WASHINGTON – Die Biden-Regierung sollte den Abzug der Truppen aus Afghanistan verlangsamen, die Austrittsfrist am 1. Mai aufgeben und stattdessen die amerikanischen Streitkräfte nur dann weiter reduzieren, wenn sich die Sicherheitsbedingungen verbessern, empfahl ein vom Kongress ernanntes Gremium am Mittwoch.
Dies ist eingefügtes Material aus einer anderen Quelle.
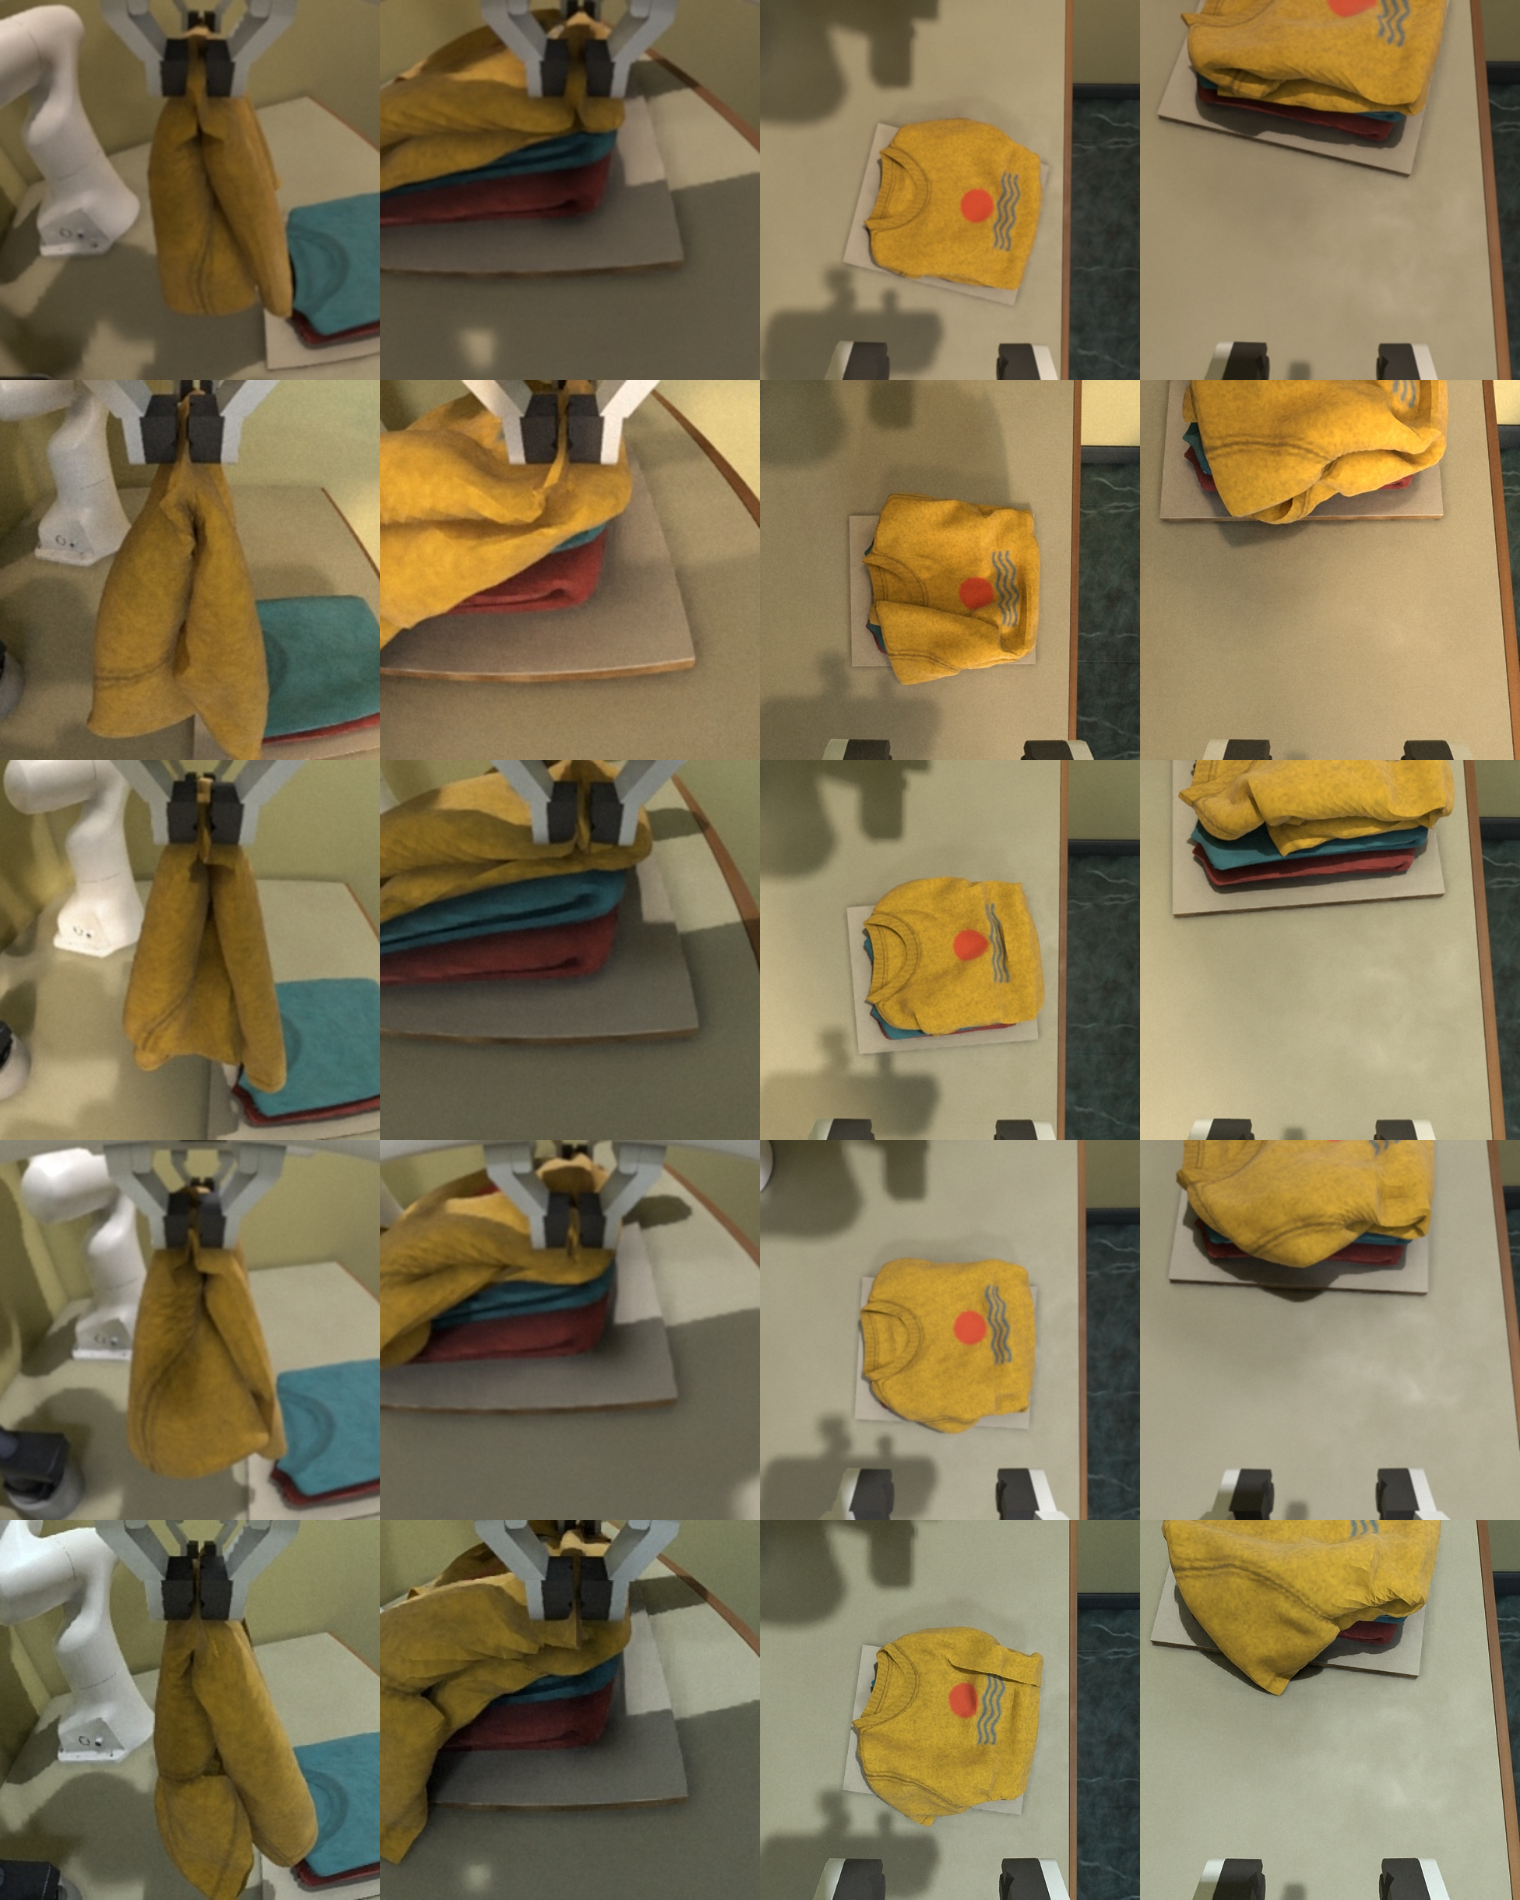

In einem neuen Bericht stellte die Afghanistan Study Group, ein überparteiliches Gremium, das vom Kongress beauftragt wurde, das unter der Trump-Regierung geschlossene Friedensabkommen vom Februar 2020 zu prüfen, fest, dass der Truppenabzug auf einem strengen Zeitplan basiert und nicht darauf, wie gut die Taliban sich an das Abkommen halten Gewalt reduzieren und Sicherheit verbessern, die Stabilität des Landes und einen möglichen Bürgerkrieg riskieren, sobald sich die internationalen Streitkräfte zurückziehen.

„Ein überstürzter Rückzug aus Afghanistan ist derzeit nicht im besten Interesse von irgendjemandem“, sagte General Joseph F. Dunford Jr., ein pensionierter Vier-Sterne-Marinegeneral, ehemaliger Oberbefehlshaber des Landes und ehemaliger Vorsitzender der Joint Chiefs of Staff. die geholfen haben, die Kommission zu leiten.

Kelly A. Ayotte, ein ehemaliger republikanischer Senator aus New Hampshire und ein weiterer Leiter der Kommission, sagte, dass die Gruppe nicht wolle, dass der Krieg auf unbestimmte Zeit andauere, und nicht argumentiere, dass die Truppen langfristig bleiben würden.

„Es geht nicht darum, ob wir gehen, sondern wie wir gehen“, sagte sie bei einem Treffen mit Reportern.

Die Biden-Administration steht vor einem frühen Entscheidungspunkt in ihrer Afghanistan-Politik. Später in diesem Monat werden verbündete Verteidigungsminister, darunter Verteidigungsminister Lloyd J. Austin III, in Brüssel zusammenkommen, um die Zukunft der NATO-Mission in Afghanistan zu erörtern. Die Verbündeten der North Atlantic Treaty Organization, die ihr eigenes Engagement für das Land abwägen, erwarten, dass die Biden-Regierung ihre Pläne für die amerikanischen Streitkräfte in den nächsten Wochen klarstellen wird.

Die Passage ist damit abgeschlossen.